Сейчас об этом просто писать, легко читать, можно и посмеяться, но время тогда было непростое, а обвинения тяжкие. Счастье еще, что коммунары не отвернулись от меня, что приобрел я благодаря этой драке новых, настоящих друзей. Вскоре мы читали в «Известиях ЦИК»:
«За что? В чем дело? Почему низвергли в бездну грязи на редкость заслуженного сельского интеллигента, вместо того, чтобы поставить его в пример остальной нашей интеллигенции?! Почему?
Потому что творить революцию в окружении головотяпов чертовски трудно, потому что героев окружают завистники, потому что невежество и бюрократизм не терпят ничего смелого, живого. Вот и все. Разве этого недостаточно, чтобы был задушен заброшенный в тайгу одинокий революционер-культурник?»
Фельетон известного журналиста А. Д. Аграновского назывался «Генрих Гейне и Глафира». Он появился в праздничном номере «Известий» 7 ноября 1927 года. Впоследствии я включал его во все издания книги «Крестьяне о писателях». Книга моя все-таки вышла, и я хочу привести хотя бы отрывки из связанных с нею писательских писем, которые уцелели у меня.

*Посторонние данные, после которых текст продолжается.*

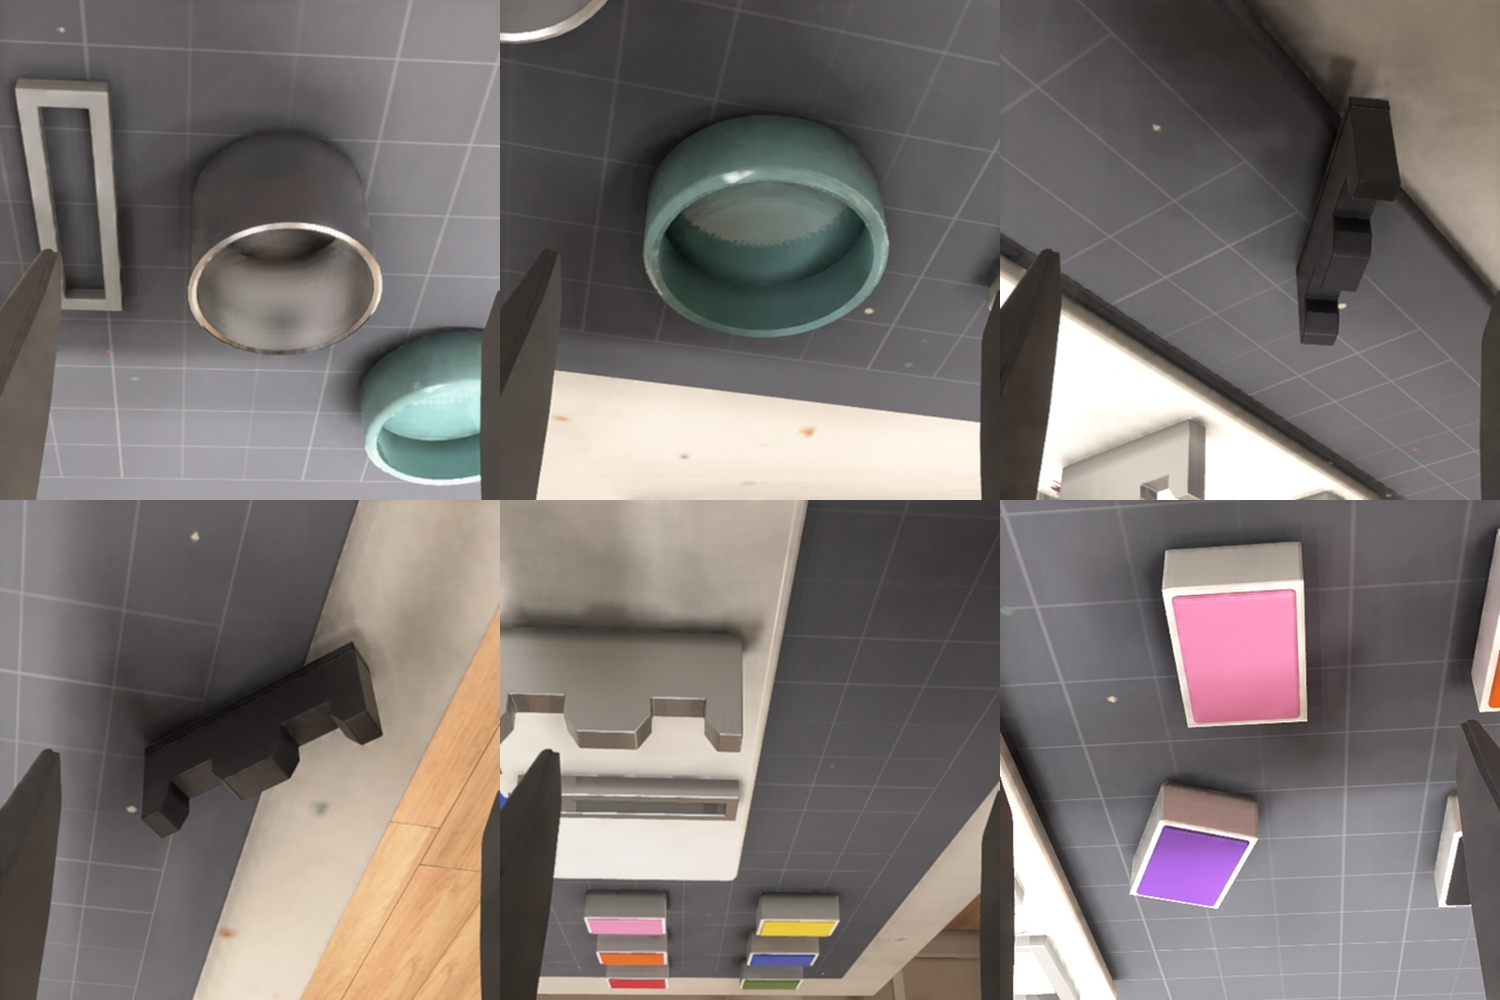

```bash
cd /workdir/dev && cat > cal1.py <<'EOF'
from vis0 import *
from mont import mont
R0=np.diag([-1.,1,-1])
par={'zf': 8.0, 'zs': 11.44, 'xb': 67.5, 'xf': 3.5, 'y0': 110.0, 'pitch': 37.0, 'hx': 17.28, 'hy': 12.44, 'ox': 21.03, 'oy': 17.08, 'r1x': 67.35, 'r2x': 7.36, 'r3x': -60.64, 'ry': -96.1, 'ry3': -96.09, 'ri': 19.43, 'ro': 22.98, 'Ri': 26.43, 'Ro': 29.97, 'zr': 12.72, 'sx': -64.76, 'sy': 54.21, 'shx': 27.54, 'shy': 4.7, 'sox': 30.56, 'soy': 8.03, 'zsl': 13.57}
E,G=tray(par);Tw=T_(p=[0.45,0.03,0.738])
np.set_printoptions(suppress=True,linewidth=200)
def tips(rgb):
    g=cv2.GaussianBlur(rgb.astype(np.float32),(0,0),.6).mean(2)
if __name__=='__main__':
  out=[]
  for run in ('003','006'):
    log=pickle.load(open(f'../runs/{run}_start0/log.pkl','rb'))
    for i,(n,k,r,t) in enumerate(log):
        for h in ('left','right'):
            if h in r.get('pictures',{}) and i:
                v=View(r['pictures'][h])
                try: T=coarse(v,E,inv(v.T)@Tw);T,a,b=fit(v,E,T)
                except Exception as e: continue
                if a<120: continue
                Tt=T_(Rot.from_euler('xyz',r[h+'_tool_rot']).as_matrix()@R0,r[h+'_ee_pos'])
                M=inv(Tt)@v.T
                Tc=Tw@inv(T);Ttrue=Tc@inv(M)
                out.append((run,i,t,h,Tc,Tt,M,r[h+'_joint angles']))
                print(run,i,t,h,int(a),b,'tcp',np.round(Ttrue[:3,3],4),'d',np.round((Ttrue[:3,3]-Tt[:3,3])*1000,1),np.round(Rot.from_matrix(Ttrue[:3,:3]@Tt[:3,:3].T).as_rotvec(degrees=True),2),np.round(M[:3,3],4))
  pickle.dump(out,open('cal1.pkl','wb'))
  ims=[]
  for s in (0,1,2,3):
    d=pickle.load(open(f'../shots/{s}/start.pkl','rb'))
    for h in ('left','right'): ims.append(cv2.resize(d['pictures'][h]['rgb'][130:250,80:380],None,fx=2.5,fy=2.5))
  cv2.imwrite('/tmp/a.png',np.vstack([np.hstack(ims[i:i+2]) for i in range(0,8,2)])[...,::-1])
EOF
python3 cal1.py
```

Книга Топорова А. М. «Крестьяне о писателях». Москва, 1930. Фотография Топорова И. Г. (Личный архив Топорова И. Г.)
С. П. Подъячев:
«Спасибо! То, что Вы делаете, Ваша затея, как Вы выражаетесь, на мой взгляд, хорошая затея, и ее надо продолжить».
В. В. Вересаев:
«Очень буду рад Вас видеть и познакомиться с Вашей работой. Когда будете в Москве, созвонимся по телефону. Сговоримся, когда встретиться» (Встречались не один раз.)
Е. Н. Пермитин:
«Вчера на книжном базаре встретил и купил Вашу книгу Крестьяне о писателях прочел в ночь. Прекрасная, нужная книга! Полезная писателю, присяжным критикам и огромной армии культработников, работающих в деревне».
Ф. А. Березовский:
«Послал сегодня в коммуну Майское утро два экз. романа Бабьи тропы; один Вам лично, второй тем коммунарам, которые участвовали в разборе. Я совершенно согласен с Вами, что крестьяне (не искушенные в литературных спорах) все же являются тщательными и серьезными критиками».
Н. А. Рубакин:
«Ваша замечательная книга особенно ценна ее внутренней честностью. Потому она и особенно поучительна. Она откроет глаза многим и многим на настоящую роль и значение и на социальное назначение литературы».
Перебираю письма, и былое встает перед глазами. Чем дальше по годам, тем ярче. Были очень трудные дни, были тяжкие испытания, были и радости непомерные. Но слишком долга моя жизнь, чтобы вспоминать ее всю. Работал, писал, воевал с несправедливостью, учил прекрасных детей. Был и остался учителем. Привык гордиться тем, что я учитель.
Быть долгожителем трудно. Но интересно. Целый век поворачивается пред тобой: множество картин, встреч, лиц, десятки школьных выпусков. Ребятишки, которых учил ты по букварю, приводят в класс своих детей, а там и внуков. И что же, опять все сызнова? Нет, всякий раз по-новому Интересное это занятие жить на земле.
Несколько лет назад, по меркам моей жизни совсем недавно, попал я в родные места. В Старый Оскол приехал в конце апреля, уже чувствовалась весна, цвел молодой колхозный сад в Каплине, пели птицы в саду, и старая краснокирпичная школа стояла на месте все, как было. Но повезли меня после этого в Стойло, и на меловых горах и перевалах, по которым бегал я бог весть когда без штанов и босой, открылась мне циклопическая работа механизмов, раздевавших землю-матушку на сто тридцать метров вглубь. Колоссальные террасы, похожие на древнегреческий амфитеатр, окружали круглую, ровную, как стол, площадь. Крутились по ней рычащие грузовики, везли магнитную руду на-гора. Улетучились запахи лугов и полей, умолкли птицы, затуманилось пылью весеннее солнце, я слегка одурел.